French Catholic prelate (1807–1895)

Julien Florian Félix Desprez, who used the name Florian Desprez (Note: He was baptized "Julien Florian Felix Desprez". That full name appears in the most sources: on the stone that marks his tomb in the Cathedral of Saint Stephen in Toulouse, a biography written when he was made a cardinal, an obituary, a biographical sketch published shortly after his death, and a biography. The Bibliothèque nationale de France and the French National Archives use these three forenames in this sequence.

When he was made a cardinal, the Holy See dropped his third forename and recorded him in Latin as "Julianus Florianus Desprez" and in Italian as "Iuliano Floriano Desprez". Some sources related to the First Vatican Council omit his second and third forenames: "Julien Desprez".

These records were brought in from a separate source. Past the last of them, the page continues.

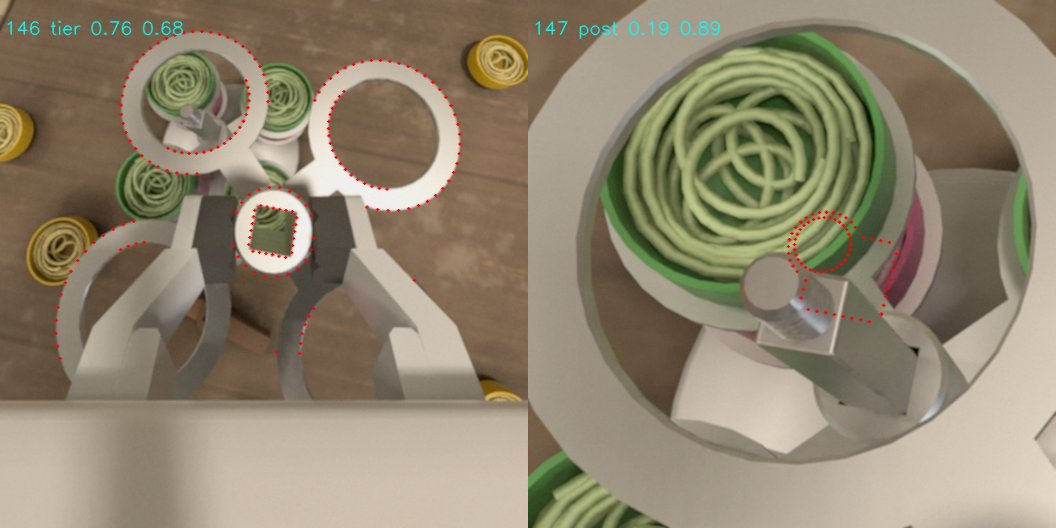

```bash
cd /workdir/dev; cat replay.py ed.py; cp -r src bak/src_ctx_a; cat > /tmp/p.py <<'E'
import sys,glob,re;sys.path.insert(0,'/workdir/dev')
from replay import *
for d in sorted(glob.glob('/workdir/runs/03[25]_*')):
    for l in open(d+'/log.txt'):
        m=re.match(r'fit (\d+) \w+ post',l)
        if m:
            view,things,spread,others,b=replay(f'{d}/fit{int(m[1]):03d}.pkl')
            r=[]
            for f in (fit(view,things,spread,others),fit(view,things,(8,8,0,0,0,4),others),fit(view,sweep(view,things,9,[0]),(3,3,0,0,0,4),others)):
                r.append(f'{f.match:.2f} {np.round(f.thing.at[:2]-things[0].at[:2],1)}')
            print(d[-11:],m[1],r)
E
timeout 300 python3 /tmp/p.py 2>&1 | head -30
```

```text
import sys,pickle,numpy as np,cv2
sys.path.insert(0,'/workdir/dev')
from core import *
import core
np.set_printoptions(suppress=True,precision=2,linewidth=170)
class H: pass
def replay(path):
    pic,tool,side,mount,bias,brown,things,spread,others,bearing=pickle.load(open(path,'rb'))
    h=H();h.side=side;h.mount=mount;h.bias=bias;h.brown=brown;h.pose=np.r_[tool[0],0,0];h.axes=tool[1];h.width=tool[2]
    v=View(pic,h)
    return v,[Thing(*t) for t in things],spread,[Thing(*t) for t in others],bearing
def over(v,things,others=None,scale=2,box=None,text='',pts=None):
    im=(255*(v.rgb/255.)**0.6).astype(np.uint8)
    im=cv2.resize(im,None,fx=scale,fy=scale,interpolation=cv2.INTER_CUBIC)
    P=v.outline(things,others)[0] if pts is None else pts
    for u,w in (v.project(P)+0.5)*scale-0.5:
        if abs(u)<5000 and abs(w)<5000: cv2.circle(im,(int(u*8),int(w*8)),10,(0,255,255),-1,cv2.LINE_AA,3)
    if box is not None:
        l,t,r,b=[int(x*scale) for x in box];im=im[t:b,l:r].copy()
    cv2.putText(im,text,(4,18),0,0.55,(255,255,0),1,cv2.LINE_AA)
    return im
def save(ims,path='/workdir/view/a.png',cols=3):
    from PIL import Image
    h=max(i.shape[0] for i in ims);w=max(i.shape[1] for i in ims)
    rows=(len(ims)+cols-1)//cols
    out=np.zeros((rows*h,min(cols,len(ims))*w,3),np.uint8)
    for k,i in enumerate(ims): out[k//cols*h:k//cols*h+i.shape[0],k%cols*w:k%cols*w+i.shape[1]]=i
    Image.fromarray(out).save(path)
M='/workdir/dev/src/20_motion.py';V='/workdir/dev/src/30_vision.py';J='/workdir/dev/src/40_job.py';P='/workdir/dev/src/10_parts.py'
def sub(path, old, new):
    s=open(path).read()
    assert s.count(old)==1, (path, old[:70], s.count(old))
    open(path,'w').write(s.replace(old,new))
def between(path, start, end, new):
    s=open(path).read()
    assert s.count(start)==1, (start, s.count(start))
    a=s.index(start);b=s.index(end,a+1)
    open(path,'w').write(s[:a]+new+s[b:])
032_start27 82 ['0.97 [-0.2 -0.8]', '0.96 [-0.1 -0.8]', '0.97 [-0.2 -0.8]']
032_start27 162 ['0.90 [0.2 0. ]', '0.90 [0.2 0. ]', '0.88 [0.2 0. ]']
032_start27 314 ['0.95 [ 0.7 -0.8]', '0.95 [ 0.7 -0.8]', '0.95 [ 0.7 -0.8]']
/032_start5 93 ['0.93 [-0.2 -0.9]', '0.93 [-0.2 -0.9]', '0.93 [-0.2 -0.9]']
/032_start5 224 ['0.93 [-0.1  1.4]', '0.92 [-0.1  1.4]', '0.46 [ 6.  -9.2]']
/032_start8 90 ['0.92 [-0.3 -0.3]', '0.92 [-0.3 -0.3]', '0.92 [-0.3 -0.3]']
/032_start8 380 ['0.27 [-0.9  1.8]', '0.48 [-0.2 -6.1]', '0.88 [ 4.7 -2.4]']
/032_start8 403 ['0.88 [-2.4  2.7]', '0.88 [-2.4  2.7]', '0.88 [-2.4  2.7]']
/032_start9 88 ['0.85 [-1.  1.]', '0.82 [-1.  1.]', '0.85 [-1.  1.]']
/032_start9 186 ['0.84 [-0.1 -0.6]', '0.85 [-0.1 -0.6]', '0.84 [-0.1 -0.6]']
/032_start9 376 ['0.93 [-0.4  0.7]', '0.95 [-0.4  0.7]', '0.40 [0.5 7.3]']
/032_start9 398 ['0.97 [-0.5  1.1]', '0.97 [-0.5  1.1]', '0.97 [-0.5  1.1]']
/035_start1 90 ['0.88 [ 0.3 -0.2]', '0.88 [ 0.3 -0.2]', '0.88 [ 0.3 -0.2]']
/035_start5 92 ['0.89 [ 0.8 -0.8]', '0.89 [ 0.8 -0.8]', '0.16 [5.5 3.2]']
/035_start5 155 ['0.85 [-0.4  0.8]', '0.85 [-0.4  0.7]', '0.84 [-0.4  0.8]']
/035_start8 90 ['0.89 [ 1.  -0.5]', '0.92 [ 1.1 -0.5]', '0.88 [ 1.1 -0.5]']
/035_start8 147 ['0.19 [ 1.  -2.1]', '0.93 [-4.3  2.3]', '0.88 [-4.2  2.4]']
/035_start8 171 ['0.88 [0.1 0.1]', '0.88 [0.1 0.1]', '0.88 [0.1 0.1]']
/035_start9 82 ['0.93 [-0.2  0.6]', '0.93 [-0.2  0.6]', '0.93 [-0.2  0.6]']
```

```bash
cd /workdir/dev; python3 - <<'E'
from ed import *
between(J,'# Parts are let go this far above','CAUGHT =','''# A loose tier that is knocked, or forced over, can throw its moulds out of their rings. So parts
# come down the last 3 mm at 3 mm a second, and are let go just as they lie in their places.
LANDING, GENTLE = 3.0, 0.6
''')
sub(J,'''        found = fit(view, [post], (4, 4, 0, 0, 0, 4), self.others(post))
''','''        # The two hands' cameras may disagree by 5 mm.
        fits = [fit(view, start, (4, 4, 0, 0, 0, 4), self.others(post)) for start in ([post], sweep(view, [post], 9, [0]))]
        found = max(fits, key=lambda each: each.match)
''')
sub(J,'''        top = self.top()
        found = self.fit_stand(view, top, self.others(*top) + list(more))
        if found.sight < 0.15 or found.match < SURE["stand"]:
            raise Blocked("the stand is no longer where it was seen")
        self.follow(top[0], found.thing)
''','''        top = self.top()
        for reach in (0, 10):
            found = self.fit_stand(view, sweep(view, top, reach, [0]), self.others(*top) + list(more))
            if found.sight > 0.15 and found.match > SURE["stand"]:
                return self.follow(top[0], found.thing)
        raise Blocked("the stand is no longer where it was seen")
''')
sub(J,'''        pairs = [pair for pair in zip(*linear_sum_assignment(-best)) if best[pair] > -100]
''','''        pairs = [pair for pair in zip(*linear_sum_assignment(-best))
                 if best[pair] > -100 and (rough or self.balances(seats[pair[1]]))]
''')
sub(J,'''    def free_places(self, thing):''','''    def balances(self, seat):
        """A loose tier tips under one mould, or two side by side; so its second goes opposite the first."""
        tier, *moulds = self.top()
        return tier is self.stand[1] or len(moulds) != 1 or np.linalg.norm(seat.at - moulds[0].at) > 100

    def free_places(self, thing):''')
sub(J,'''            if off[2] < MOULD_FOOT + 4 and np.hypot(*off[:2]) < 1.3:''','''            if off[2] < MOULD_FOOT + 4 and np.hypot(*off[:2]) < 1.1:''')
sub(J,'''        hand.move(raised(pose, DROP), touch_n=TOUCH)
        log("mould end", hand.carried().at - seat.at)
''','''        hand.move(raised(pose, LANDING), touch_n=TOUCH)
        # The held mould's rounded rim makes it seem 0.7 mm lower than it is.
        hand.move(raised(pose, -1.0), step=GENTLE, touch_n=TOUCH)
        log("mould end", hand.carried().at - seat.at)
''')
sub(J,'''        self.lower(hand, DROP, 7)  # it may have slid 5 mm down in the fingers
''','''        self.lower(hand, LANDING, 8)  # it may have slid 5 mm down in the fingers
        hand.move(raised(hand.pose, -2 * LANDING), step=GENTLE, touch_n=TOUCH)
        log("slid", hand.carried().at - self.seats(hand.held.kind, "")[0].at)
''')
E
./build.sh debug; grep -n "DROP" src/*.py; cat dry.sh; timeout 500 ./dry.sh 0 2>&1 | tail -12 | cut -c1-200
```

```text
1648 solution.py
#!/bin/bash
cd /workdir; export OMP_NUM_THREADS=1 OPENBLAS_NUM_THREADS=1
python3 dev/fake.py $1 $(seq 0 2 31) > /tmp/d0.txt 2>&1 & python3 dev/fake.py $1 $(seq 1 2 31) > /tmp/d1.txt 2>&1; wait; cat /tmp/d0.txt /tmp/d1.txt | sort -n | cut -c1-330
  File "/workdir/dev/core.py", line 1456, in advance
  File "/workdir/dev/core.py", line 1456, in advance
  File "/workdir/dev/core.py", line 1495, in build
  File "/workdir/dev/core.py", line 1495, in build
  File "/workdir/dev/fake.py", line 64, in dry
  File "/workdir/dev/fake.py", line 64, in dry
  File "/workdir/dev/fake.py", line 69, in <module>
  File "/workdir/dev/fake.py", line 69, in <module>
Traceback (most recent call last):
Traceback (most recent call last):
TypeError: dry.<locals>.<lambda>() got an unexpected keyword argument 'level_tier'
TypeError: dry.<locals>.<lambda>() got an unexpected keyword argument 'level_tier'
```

From his earliest years he used "Florian" as his sole given name. He signed his will "Fl., Card. Desprez". His pastoral letter to the clergy of Toulouse in 1869 prints his full baptismal name on the title page and records his signature on the letter as "FLORIAN, Archev. de Toulouse". Similarly, he signed a letter to Pope Pius IX in Latin "FLORIANUS, Archiepus Tolosanus" and the pope replied to "FLORIANO Archiepiscopo Tolosano".

On the other hand, modern compilations of biographical information about the Catholic Church hierarchy or the College of Cardinals depart from these 19th-century sources in two ways: they transpose the names Julien and Florian and substitute "Jules" for "Julien".)
(14 April 1807 – 21 January 1895) was a French prelate of the Catholic Church, who became a bishop in 1850, first in Réunion from 1850 to 1857 and then in Limoges until 1859. He spent 36 years of his ecclesiastical career as archbishop of Toulouse from 1859 to 1895. He was made a cardinal in 1879.

==Early years==
Florian Desprez was born in Ostricourt, Nord, on 14 April 1807. He was the eldest of three children born to a family of modest means; an uncle was a priest and an aunt a religious sister. He studied at the Royal College of Douai from 1819 to 1824. He then entered the Major Seminary of Cambrai. Immediately upon his ordination as a priest on 19 December 1829 he was appointed vicar of the cathedral church in Cambrai. His sister Justine, then seventeen years old, joined him there and lived with him throughout his career, including during his overseas assignment, until her death 63 years later on 23 November 1892.

In February 1834 he was assigned as a parish priest to Pont-à-Marcq, a poor village south of Lille, and then in September 1843 as pastor (curé-doyen) in Templeuve and in February 1847 as pastor of the newly established parish of Notre Dame in Roubaix, an industrial center.

==Bishop==
After negotiations between the Holy See and the French government resulted in the erection of several dioceses in French island colonies in 1850, (Note: In addition to Réunion, dioceses were erected in Fort-de-France (Martinique) and Basse-Terre (Guadeloupe).) Desprez was appointed the first bishop of Saint-Denis-de-La Réunion on 3 October 1850. (Note: The new diocese was so unfamiliar that one Italian publication referred to it in 1855 as "Réunion o San Denis in Affrica [sic]".) As a mission territory, his see was overseen directly from Rome. He received his episcopal consecration on 5 January 1851 in his parish church in Roubaix from René-François Régnier, archbishop of Cambrai. The Belgian bishops of Bruges and Ghent were the co-consecrators. (Note: Also present was a prelate of the Syriac Catholic Church, Giovanni Matteo Nakar, bishop of Nabk, Syria, since 1835, of whom little is known.) He chose as his motto Spes Nostra Firma, "Our hope is steadfast" (2 Corinthians 1:7).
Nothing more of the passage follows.